NordEst – In un articolo pubblicato su “Il Giornale dell’Architettura.com”, l’architetto-giornalista Michele Roda così discettava su uno dei più importanti musei ellenici: «Esattamente 10 anni fa – era l’estate del 2009 – veniva inaugurato, ai piedi della collina più importante della cultura classica, il Museo dell’Acropoli: un edificio la cui vicenda è tanto complessa quanto le forme architettoniche, vagamente decostruttiviste, disegnate da Bernard Tschumi insieme a Michalis Photiadis.

È il concretizzarsi di un’ambizione, tutta greca, collegata all’annosa e legittima rivendicazione dei marmi del Partenone, sottratti da lord Elgin ad inizio Ottocento. Il progetto si concretizza al termine di un (terzo) concorso, bandito nel 2001 e vinto appunto da uno Tschumi all’apice della carriera. L’edificio – imponente (ampio 14.000 mq, dieci volte il vecchio museo) – sorge nel cuore del quartiere di Makriyannis, alle spalle del volume di un ottocentesco ospedale militare. Le prime pendici dell’Acropoli sono a pochi metri; il Partenone – in linea d’aria – a mezzo chilometro. Tschumi dispone una grande piastra in cemento a galleggiare sopra i resti archeologici che gli scavi svelano nel sottosuolo.

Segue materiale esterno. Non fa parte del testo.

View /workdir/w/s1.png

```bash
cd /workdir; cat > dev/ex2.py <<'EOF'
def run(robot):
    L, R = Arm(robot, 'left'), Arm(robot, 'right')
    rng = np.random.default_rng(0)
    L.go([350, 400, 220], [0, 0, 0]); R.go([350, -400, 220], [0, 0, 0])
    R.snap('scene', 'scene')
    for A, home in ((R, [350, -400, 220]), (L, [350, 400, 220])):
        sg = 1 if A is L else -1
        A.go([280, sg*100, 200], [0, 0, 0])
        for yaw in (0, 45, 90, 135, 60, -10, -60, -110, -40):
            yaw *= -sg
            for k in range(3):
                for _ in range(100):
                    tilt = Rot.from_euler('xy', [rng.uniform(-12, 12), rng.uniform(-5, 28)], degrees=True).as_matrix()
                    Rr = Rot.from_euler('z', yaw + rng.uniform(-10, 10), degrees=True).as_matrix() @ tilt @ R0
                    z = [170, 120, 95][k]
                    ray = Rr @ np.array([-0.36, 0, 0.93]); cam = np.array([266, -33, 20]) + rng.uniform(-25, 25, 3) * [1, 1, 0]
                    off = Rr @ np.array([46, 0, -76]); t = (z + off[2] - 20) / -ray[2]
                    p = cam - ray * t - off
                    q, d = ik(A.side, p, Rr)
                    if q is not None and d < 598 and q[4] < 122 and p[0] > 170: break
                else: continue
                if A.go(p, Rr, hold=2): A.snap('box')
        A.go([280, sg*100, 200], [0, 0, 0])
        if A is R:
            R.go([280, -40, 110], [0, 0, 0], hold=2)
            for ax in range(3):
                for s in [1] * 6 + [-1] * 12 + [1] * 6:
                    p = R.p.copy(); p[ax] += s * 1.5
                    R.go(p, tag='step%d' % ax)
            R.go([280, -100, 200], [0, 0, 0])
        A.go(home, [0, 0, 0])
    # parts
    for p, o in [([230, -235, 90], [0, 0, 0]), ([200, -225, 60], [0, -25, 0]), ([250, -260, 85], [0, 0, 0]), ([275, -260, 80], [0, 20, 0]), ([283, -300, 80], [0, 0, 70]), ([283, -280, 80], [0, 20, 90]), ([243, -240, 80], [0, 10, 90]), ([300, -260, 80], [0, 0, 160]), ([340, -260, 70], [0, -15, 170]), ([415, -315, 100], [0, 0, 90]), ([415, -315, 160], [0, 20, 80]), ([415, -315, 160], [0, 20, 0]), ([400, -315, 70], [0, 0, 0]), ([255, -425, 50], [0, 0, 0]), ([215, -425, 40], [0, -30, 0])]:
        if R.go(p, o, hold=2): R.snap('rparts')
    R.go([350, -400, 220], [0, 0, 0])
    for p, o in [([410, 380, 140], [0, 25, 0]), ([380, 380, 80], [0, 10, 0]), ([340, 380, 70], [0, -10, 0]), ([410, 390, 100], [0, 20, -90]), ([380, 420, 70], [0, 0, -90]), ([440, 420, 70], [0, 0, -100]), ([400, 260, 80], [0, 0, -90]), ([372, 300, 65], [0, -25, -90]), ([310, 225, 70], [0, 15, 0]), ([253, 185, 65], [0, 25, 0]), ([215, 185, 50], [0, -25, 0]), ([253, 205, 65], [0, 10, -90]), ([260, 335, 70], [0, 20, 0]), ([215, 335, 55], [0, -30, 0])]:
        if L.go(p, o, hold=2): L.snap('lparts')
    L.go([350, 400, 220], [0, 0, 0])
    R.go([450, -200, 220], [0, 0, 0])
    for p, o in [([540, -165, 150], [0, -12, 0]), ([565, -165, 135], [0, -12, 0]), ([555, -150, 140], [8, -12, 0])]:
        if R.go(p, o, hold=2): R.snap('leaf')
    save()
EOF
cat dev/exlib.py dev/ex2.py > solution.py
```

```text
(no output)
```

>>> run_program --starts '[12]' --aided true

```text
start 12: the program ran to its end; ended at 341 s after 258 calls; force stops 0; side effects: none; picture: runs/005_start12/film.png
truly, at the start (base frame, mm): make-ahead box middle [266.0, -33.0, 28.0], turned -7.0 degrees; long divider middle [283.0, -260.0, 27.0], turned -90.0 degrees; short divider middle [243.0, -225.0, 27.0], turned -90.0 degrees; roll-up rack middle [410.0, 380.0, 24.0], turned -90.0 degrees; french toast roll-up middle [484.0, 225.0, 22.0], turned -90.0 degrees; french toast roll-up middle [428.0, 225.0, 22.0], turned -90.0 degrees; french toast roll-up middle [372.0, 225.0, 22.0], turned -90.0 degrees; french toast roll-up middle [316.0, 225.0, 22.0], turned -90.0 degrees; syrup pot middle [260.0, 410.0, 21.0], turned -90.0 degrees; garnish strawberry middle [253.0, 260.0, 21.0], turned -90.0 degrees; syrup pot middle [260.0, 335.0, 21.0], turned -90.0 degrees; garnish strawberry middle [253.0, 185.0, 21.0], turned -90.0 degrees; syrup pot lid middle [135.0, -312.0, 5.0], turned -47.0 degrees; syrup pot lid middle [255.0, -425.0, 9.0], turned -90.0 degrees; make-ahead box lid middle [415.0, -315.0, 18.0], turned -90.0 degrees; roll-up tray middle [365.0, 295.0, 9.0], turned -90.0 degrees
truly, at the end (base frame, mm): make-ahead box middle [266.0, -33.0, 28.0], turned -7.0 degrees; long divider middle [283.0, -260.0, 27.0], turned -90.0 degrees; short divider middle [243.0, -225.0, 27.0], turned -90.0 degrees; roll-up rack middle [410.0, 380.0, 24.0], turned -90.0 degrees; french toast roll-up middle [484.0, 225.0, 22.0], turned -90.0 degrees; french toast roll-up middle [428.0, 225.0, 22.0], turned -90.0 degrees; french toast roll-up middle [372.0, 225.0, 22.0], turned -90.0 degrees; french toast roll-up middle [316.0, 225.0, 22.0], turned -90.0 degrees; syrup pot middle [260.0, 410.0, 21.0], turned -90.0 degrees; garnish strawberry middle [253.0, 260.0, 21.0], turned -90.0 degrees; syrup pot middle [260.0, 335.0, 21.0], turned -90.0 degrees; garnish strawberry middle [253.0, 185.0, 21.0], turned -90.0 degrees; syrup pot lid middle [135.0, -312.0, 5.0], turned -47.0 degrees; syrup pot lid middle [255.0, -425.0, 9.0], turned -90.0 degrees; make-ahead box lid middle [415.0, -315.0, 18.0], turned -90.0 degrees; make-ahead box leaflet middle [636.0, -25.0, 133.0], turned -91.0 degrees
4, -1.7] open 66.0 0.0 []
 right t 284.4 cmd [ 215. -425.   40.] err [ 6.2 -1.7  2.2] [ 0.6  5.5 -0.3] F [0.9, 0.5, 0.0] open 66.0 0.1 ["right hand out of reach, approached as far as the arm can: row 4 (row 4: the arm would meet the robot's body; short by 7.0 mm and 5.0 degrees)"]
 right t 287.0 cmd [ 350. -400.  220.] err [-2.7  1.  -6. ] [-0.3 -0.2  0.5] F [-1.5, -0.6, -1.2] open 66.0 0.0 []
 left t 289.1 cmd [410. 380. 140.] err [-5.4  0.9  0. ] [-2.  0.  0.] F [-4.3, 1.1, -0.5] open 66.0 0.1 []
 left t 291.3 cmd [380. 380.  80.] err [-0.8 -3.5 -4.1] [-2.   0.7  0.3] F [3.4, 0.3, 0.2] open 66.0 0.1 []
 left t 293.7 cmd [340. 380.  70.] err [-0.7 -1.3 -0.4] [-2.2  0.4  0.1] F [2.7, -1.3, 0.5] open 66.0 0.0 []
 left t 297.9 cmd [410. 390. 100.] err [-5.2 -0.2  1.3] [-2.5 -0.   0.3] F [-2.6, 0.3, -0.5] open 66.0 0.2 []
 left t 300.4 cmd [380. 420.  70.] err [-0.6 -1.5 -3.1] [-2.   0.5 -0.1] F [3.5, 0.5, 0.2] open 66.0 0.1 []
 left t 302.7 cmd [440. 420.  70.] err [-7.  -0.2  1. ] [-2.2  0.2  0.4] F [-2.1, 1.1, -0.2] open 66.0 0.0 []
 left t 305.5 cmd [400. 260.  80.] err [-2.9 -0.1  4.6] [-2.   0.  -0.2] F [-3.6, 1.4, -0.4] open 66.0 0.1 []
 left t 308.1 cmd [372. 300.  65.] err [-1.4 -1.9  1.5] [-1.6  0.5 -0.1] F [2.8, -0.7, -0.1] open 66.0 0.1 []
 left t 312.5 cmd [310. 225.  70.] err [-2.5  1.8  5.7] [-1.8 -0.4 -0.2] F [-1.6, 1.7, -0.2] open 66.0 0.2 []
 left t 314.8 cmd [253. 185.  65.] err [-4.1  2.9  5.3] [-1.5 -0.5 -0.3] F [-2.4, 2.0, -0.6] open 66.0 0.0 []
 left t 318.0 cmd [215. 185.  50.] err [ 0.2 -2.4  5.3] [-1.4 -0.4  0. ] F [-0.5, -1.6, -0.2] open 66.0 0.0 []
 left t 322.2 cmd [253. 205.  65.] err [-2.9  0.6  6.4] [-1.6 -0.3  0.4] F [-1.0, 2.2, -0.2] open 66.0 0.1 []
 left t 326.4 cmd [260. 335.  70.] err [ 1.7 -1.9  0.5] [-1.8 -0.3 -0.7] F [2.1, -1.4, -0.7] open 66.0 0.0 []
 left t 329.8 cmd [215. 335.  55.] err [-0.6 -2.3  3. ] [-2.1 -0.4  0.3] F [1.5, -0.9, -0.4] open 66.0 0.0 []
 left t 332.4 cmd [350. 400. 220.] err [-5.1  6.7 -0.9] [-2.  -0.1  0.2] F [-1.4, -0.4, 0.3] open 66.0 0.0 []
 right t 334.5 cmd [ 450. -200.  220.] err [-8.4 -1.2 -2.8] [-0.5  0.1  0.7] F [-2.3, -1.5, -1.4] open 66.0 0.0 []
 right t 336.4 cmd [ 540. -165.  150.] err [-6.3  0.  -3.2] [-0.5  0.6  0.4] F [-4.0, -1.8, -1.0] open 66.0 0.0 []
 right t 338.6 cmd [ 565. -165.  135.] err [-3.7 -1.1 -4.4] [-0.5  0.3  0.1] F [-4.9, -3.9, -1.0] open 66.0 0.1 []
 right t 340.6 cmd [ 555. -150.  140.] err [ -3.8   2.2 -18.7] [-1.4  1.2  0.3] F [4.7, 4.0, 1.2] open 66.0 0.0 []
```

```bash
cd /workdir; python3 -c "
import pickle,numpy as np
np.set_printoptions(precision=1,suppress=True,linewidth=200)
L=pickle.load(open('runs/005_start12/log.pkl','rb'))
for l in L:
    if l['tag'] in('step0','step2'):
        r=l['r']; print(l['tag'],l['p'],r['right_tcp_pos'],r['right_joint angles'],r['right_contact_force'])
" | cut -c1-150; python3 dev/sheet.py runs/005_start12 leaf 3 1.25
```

Questo basamento è il primo dei tre livelli, didascalicamente composti in sequenza: le gallerie espositive principali (con gli accessi e la muscolosa pensilina proiettata verso l’Acropoli) nella sequenza centrale, la sala del Partenone nel volume di coronamento, disassato a riprendere, sia come orientamento che come dimensioni, proprio la pianta del capolavoro di Fidia. Il tre sembra essere il numero magico di questo progetto. Tre i materiali usati: vetro, cemento e marmo. Tre gli elementi che i progettisti definiscono come identitari: la successione delle parti in sezione, il ruolo della luce naturale che filtra abbondantemente dalle ampie vetrate e i percorsi interni che incentivano un movimento continuo tra i diversi ambienti.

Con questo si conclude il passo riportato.